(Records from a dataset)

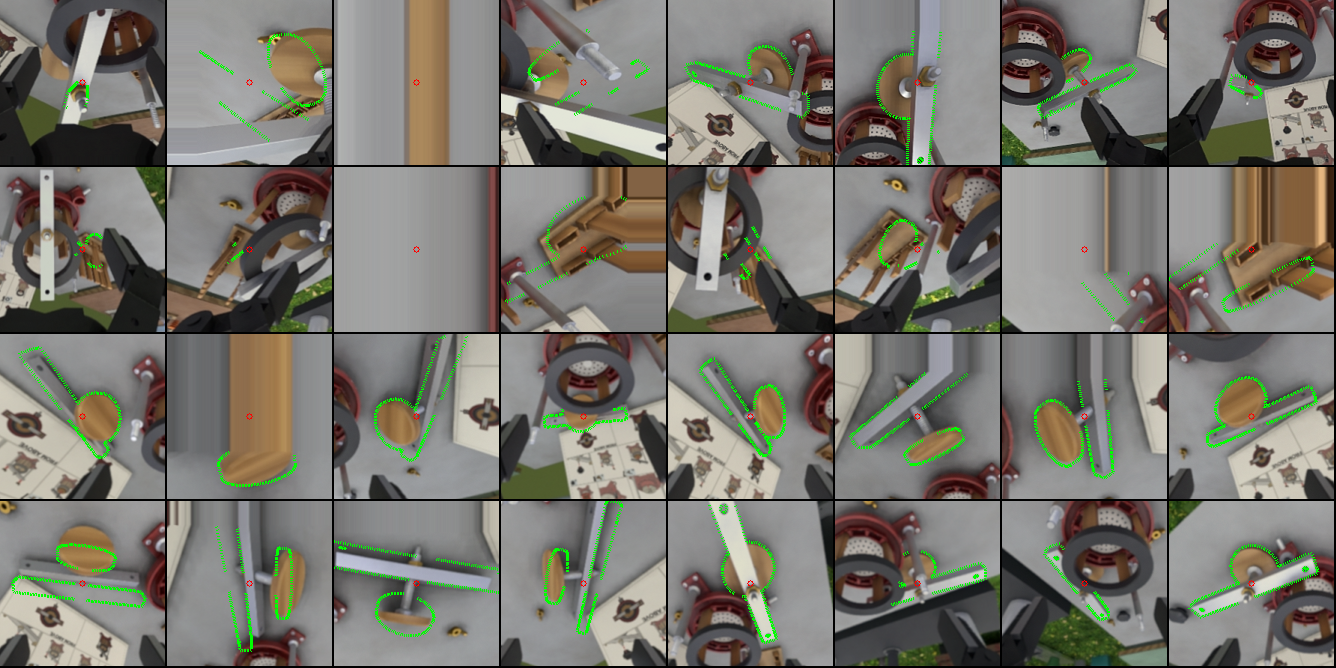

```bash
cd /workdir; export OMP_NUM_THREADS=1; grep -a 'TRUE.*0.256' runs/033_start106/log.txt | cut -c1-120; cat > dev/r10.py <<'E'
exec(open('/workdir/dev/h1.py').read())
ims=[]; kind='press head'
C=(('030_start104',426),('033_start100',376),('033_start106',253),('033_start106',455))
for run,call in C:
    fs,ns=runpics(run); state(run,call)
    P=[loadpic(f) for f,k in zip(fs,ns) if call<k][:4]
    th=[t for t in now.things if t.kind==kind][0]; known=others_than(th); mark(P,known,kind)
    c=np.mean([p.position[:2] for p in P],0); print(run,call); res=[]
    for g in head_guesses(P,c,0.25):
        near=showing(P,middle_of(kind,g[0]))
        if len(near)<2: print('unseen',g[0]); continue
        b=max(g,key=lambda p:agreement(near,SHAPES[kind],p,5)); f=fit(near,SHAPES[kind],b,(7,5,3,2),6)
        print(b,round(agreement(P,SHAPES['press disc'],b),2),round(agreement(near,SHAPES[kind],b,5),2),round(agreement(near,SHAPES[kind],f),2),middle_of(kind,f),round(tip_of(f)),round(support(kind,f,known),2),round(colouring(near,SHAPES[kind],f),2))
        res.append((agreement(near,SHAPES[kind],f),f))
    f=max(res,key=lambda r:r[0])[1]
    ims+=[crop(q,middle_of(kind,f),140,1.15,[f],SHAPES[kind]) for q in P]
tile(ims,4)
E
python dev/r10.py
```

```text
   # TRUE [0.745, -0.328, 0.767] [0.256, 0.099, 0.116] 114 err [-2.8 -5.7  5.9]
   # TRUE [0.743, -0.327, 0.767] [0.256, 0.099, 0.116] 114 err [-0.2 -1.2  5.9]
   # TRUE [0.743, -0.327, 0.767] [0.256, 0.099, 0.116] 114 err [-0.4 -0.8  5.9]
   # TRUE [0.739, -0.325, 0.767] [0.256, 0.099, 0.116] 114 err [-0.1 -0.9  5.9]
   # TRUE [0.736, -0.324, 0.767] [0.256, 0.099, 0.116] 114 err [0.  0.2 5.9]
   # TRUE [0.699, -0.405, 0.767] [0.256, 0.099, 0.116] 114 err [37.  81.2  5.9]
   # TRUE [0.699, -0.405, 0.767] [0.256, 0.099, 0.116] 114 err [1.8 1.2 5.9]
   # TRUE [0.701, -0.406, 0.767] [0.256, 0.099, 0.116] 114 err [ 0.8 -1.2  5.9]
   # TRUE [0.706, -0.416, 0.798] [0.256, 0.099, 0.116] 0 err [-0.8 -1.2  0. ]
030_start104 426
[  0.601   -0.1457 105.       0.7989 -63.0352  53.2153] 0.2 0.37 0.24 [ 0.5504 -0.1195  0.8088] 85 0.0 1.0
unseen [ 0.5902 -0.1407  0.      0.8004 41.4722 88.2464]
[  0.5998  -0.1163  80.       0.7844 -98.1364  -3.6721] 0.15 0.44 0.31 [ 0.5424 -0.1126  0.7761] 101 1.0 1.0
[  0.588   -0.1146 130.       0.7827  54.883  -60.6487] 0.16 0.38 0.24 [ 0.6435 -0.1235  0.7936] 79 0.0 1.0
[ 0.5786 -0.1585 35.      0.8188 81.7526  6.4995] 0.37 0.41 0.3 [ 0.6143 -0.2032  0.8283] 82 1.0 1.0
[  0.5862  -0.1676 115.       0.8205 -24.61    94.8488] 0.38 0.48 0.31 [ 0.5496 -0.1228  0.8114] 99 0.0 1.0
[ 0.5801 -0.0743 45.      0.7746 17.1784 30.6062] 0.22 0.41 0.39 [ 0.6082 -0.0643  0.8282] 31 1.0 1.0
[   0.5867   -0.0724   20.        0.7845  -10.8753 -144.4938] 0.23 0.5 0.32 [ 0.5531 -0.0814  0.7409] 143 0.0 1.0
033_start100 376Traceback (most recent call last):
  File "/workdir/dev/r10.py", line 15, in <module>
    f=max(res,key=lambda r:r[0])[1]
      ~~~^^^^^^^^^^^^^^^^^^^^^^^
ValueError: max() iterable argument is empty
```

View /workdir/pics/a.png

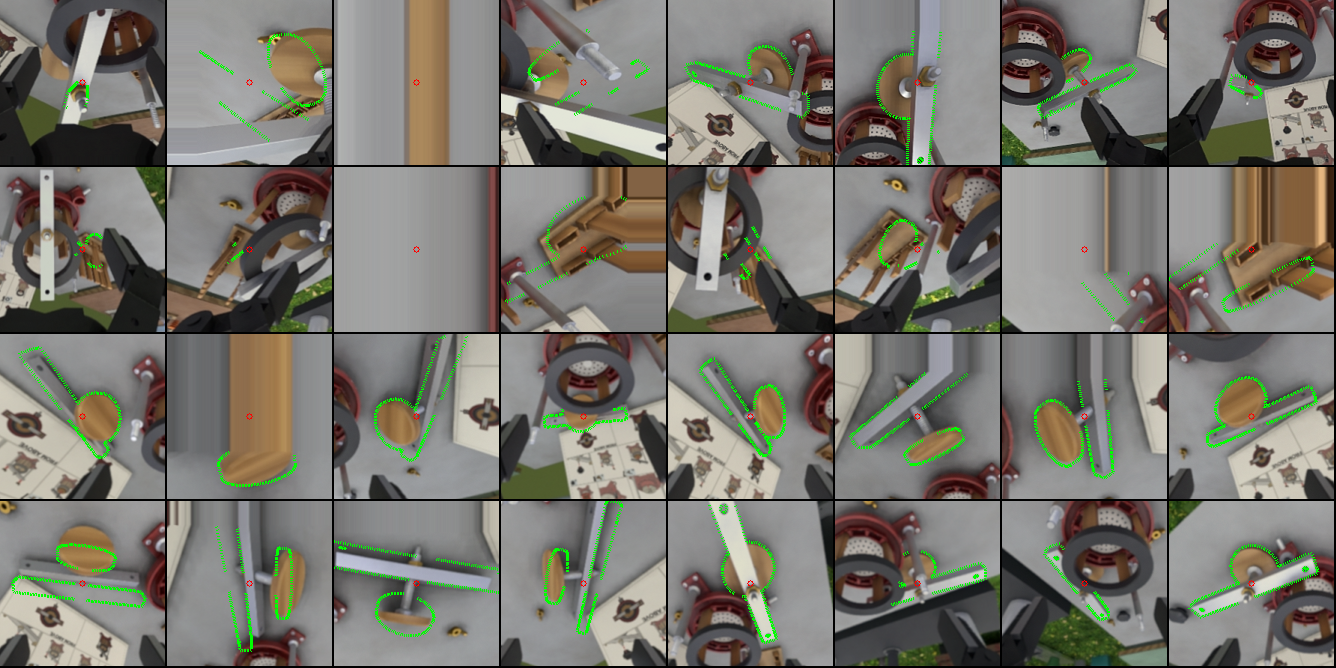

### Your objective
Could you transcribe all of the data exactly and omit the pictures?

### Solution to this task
```bash
cd /workdir; export OMP_NUM_THREADS=1; grep -a 'TRUE.*0.256' runs/033_start106/log.txt | cut -c1-120; cat > dev/r10.py <<'E'
exec(open('/workdir/dev/h1.py').read())
ims=[]; kind='press head'
C=(('030_start104',426),('033_start100',376),('033_start106',253),('033_start106',455))
for run,call in C:
    fs,ns=runpics(run); state(run,call)
    P=[loadpic(f) for f,k in zip(fs,ns) if call<k][:4]
    th=[t for t in now.things if t.kind==kind][0]; known=others_than(th); mark(P,known,kind)
    c=np.mean([p.position[:2] for p in P],0); print(run,call); res=[]
    for g in head_guesses(P,c,0.25):
        near=showing(P,middle_of(kind,g[0]))
        if len(near)<2: print('unseen',g[0]); continue
        b=max(g,key=lambda p:agreement(near,SHAPES[kind],p,5)); f=fit(near,SHAPES[kind],b,(7,5,3,2),6)
        print(b,round(agreement(P,SHAPES['press disc'],b),2),round(agreement(near,SHAPES[kind],b,5),2),round(agreement(near,SHAPES[kind],f),2),middle_of(kind,f),round(tip_of(f)),round(support(kind,f,known),2),round(colouring(near,SHAPES[kind],f),2))
        res.append((agreement(near,SHAPES[kind],f),f))
    f=max(res,key=lambda r:r[0])[1]
    ims+=[crop(q,middle_of(kind,f),140,1.15,[f],SHAPES[kind]) for q in P]
tile(ims,4)
E
python dev/r10.py
```

```text
   # TRUE [0.745, -0.328, 0.767] [0.256, 0.099, 0.116] 114 err [-2.8 -5.7  5.9]
   # TRUE [0.743, -0.327, 0.767] [0.256, 0.099, 0.116] 114 err [-0.2 -1.2  5.9]
   # TRUE [0.743, -0.327, 0.767] [0.256, 0.099, 0.116] 114 err [-0.4 -0.8  5.9]
   # TRUE [0.739, -0.325, 0.767] [0.256, 0.099, 0.116] 114 err [-0.1 -0.9  5.9]
   # TRUE [0.736, -0.324, 0.767] [0.256, 0.099, 0.116] 114 err [0.  0.2 5.9]
   # TRUE [0.699, -0.405, 0.767] [0.256, 0.099, 0.116] 114 err [37.  81.2  5.9]
   # TRUE [0.699, -0.405, 0.767] [0.256, 0.099, 0.116] 114 err [1.8 1.2 5.9]
   # TRUE [0.701, -0.406, 0.767] [0.256, 0.099, 0.116] 114 err [ 0.8 -1.2  5.9]
   # TRUE [0.706, -0.416, 0.798] [0.256, 0.099, 0.116] 0 err [-0.8 -1.2  0. ]
030_start104 426
[  0.601   -0.1457 105.       0.7989 -63.0352  53.2153] 0.2 0.37 0.24 [ 0.5504 -0.1195  0.8088] 85 0.0 1.0
unseen [ 0.5902 -0.1407  0.      0.8004 41.4722 88.2464]
[  0.5998  -0.1163  80.       0.7844 -98.1364  -3.6721] 0.15 0.44 0.31 [ 0.5424 -0.1126  0.7761] 101 1.0 1.0
[  0.588   -0.1146 130.       0.7827  54.883  -60.6487] 0.16 0.38 0.24 [ 0.6435 -0.1235  0.7936] 79 0.0 1.0
[ 0.5786 -0.1585 35.      0.8188 81.7526  6.4995] 0.37 0.41 0.3 [ 0.6143 -0.2032  0.8283] 82 1.0 1.0
[  0.5862  -0.1676 115.       0.8205 -24.61    94.8488] 0.38 0.48 0.31 [ 0.5496 -0.1228  0.8114] 99 0.0 1.0
[ 0.5801 -0.0743 45.      0.7746 17.1784 30.6062] 0.22 0.41 0.39 [ 0.6082 -0.0643  0.8282] 31 1.0 1.0
[   0.5867   -0.0724   20.        0.7845  -10.8753 -144.4938] 0.23 0.5 0.32 [ 0.5531 -0.0814  0.7409] 143 0.0 1.0
033_start100 376Traceback (most recent call last):
  File "/workdir/dev/r10.py", line 15, in <module>
    f=max(res,key=lambda r:r[0])[1]
      ~~~^^^^^^^^^^^^^^^^^^^^^^^
ValueError: max() iterable argument is empty
```

View /workdir/pics/a.png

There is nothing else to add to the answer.